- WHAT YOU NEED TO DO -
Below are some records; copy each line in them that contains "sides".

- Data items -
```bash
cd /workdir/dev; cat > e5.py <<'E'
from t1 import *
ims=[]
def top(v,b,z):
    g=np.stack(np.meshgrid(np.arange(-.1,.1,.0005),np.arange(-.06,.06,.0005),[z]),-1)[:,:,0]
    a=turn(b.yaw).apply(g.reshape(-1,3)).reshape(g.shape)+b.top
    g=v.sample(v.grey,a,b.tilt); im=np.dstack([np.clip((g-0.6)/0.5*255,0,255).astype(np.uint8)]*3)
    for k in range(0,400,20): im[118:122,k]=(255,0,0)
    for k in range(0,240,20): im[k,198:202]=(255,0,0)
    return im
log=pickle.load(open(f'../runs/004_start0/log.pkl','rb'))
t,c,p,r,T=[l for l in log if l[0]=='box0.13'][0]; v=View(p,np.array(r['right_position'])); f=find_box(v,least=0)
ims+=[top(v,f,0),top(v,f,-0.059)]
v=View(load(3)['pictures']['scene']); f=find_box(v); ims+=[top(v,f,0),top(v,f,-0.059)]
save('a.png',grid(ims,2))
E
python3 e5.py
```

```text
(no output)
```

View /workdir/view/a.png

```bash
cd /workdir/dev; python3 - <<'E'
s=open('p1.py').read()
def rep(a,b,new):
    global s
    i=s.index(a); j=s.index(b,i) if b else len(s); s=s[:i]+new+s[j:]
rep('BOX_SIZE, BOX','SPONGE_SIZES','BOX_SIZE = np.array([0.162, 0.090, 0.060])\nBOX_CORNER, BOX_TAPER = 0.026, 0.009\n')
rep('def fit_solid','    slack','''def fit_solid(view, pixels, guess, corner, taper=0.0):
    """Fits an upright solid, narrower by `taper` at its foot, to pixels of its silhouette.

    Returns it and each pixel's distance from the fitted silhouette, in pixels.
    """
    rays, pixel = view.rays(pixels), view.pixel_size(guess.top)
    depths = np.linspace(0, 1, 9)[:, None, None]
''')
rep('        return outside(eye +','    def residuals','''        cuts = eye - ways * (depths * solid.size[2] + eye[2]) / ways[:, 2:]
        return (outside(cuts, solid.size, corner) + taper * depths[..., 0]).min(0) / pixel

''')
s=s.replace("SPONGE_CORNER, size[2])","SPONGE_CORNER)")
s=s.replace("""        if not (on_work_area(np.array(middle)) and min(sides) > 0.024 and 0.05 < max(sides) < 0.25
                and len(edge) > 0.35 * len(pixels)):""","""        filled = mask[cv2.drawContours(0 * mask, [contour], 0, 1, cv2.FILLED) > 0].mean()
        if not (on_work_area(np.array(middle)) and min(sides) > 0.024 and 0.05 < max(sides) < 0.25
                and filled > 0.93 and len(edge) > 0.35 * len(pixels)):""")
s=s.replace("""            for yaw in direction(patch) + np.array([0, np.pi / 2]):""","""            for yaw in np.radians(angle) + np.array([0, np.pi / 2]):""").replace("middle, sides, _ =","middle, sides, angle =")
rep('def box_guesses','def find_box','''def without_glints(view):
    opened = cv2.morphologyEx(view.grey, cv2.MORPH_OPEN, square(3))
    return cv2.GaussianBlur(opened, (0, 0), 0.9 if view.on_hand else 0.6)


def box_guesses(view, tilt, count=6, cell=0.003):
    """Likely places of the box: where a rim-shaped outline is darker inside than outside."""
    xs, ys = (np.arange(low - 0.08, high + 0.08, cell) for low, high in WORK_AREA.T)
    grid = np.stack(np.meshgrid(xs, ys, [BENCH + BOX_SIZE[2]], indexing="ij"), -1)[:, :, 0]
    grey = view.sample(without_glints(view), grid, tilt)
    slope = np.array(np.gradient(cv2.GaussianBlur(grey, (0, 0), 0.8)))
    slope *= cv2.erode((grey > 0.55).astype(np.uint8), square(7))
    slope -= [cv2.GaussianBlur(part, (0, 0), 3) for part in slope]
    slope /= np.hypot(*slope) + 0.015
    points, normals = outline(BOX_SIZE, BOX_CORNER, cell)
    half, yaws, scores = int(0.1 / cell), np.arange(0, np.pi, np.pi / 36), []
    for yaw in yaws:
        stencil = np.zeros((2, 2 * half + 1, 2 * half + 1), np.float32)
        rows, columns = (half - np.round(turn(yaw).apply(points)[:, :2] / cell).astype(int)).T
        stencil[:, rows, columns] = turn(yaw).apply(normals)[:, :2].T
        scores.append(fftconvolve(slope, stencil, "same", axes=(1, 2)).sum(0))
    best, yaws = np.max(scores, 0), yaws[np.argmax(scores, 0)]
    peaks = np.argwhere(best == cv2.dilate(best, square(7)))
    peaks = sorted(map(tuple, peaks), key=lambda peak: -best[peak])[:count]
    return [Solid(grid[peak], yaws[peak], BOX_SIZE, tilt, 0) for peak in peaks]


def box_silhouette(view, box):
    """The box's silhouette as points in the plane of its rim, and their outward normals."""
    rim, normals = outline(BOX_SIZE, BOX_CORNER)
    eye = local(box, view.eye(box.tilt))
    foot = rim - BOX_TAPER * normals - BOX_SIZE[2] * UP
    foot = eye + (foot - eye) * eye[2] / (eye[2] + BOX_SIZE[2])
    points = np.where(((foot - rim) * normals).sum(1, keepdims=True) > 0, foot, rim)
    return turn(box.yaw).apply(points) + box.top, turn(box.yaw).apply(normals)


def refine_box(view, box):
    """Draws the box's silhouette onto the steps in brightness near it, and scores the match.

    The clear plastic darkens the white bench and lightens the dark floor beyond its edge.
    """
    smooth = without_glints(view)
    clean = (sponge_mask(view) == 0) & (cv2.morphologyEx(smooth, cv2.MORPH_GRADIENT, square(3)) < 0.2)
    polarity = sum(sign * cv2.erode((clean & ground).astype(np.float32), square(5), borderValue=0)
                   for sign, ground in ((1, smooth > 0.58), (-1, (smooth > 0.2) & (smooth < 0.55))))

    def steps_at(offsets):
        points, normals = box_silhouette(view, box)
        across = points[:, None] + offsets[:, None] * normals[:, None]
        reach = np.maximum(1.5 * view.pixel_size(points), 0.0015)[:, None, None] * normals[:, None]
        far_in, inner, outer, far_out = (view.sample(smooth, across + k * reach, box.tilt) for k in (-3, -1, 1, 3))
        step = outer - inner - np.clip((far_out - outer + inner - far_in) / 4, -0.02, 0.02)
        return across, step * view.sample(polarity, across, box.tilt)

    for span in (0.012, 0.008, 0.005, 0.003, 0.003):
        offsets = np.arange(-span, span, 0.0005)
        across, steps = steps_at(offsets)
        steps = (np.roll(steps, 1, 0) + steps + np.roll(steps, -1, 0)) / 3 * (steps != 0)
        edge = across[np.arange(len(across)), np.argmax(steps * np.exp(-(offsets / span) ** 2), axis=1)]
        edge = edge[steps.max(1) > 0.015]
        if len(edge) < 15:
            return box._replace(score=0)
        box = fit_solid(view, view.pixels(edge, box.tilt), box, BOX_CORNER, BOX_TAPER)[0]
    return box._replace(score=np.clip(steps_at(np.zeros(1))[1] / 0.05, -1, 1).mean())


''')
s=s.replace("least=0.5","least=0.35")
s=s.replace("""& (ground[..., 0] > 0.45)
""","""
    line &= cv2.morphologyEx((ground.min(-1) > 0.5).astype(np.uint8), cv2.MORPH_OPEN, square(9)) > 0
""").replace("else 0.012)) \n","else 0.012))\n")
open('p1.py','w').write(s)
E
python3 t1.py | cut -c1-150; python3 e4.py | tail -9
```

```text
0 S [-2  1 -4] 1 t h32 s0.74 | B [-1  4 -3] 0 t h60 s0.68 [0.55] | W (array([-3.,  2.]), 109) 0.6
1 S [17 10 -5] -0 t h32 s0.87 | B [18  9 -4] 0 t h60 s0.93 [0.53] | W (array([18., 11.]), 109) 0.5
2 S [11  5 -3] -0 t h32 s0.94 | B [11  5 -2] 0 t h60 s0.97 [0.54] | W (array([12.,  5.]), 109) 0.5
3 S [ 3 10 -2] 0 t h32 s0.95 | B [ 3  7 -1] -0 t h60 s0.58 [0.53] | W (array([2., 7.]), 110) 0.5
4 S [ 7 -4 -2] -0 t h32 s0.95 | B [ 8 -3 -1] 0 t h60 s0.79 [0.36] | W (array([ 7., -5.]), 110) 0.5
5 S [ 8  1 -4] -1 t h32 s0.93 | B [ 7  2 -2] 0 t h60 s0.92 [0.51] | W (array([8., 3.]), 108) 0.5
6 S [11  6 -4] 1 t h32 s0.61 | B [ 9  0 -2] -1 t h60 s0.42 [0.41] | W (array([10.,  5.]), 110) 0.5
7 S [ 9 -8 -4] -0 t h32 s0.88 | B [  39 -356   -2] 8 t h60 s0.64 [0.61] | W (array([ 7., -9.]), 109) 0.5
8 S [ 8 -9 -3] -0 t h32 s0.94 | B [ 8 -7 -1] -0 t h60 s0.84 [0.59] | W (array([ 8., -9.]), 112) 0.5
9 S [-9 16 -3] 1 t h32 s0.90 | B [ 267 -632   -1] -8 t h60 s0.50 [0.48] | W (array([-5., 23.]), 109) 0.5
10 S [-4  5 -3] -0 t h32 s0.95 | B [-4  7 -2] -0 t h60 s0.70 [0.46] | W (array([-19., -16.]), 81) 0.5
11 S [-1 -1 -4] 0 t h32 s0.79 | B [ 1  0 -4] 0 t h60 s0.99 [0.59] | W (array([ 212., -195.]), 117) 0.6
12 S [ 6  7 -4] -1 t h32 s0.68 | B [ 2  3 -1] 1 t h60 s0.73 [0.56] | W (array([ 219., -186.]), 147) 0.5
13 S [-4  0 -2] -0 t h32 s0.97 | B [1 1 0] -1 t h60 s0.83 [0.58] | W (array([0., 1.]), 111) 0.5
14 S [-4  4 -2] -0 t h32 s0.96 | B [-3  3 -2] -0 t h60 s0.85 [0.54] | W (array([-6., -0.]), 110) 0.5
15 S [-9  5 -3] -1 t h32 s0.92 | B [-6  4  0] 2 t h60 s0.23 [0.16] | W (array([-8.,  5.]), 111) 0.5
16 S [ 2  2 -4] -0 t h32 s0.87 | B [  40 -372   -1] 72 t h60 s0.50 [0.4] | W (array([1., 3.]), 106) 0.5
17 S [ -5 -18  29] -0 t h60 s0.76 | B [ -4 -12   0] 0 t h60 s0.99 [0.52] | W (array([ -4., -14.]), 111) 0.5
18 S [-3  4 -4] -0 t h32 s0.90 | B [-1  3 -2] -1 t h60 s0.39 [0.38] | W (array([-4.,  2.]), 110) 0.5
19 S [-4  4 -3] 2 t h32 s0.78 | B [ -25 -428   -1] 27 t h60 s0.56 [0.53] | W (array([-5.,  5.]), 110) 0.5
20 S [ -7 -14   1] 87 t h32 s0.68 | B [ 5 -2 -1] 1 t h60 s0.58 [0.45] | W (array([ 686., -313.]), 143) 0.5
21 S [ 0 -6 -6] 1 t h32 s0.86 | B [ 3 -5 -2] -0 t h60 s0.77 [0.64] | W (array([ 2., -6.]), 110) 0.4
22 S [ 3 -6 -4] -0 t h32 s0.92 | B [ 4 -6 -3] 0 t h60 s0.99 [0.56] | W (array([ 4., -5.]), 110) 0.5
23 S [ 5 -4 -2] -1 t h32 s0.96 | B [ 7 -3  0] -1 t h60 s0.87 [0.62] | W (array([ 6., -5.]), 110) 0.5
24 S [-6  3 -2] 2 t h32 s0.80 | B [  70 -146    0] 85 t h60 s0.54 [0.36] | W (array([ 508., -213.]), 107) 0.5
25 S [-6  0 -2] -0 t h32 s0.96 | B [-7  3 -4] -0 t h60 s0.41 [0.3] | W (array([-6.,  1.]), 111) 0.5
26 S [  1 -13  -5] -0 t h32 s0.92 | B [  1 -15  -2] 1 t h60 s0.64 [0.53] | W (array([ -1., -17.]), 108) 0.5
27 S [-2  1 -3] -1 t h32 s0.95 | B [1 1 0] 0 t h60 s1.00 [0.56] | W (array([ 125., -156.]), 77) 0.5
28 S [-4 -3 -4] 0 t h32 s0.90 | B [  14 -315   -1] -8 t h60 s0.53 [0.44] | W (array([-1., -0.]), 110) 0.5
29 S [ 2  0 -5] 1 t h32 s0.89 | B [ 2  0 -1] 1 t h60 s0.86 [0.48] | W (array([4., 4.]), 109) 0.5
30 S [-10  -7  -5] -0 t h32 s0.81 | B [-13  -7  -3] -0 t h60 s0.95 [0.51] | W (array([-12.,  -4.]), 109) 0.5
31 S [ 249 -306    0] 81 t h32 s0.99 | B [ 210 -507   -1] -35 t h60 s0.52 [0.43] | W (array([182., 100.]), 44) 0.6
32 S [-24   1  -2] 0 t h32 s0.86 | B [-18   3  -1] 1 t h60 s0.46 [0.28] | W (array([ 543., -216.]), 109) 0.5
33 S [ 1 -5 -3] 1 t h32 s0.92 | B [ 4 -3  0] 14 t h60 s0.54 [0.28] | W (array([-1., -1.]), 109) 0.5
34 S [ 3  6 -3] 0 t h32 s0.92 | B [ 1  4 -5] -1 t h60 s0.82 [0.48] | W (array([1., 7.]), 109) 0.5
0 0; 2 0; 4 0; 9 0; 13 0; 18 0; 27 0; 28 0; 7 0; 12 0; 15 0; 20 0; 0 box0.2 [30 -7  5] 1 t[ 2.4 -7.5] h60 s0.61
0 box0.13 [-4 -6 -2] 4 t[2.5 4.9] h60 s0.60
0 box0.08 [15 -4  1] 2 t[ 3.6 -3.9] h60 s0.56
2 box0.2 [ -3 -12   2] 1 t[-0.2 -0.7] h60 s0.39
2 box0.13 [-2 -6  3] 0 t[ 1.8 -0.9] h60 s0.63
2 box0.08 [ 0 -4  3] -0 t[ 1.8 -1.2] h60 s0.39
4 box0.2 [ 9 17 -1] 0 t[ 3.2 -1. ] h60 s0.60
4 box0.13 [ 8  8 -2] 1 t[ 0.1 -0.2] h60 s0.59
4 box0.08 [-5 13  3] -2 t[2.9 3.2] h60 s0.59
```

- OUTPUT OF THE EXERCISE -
s=s.replace("""        if not (on_work_area(np.array(middle)) and min(sides) > 0.024 and 0.05 < max(sides) < 0.25
        if not (on_work_area(np.array(middle)) and min(sides) > 0.024 and 0.05 < max(sides) < 0.25
s=s.replace("""            for yaw in direction(patch) + np.array([0, np.pi / 2]):""","""            for yaw in np.radians(angle) + np.array([0, np.pi / 2]):""").replace("middle, sides, _ =","middle, sides, angle =")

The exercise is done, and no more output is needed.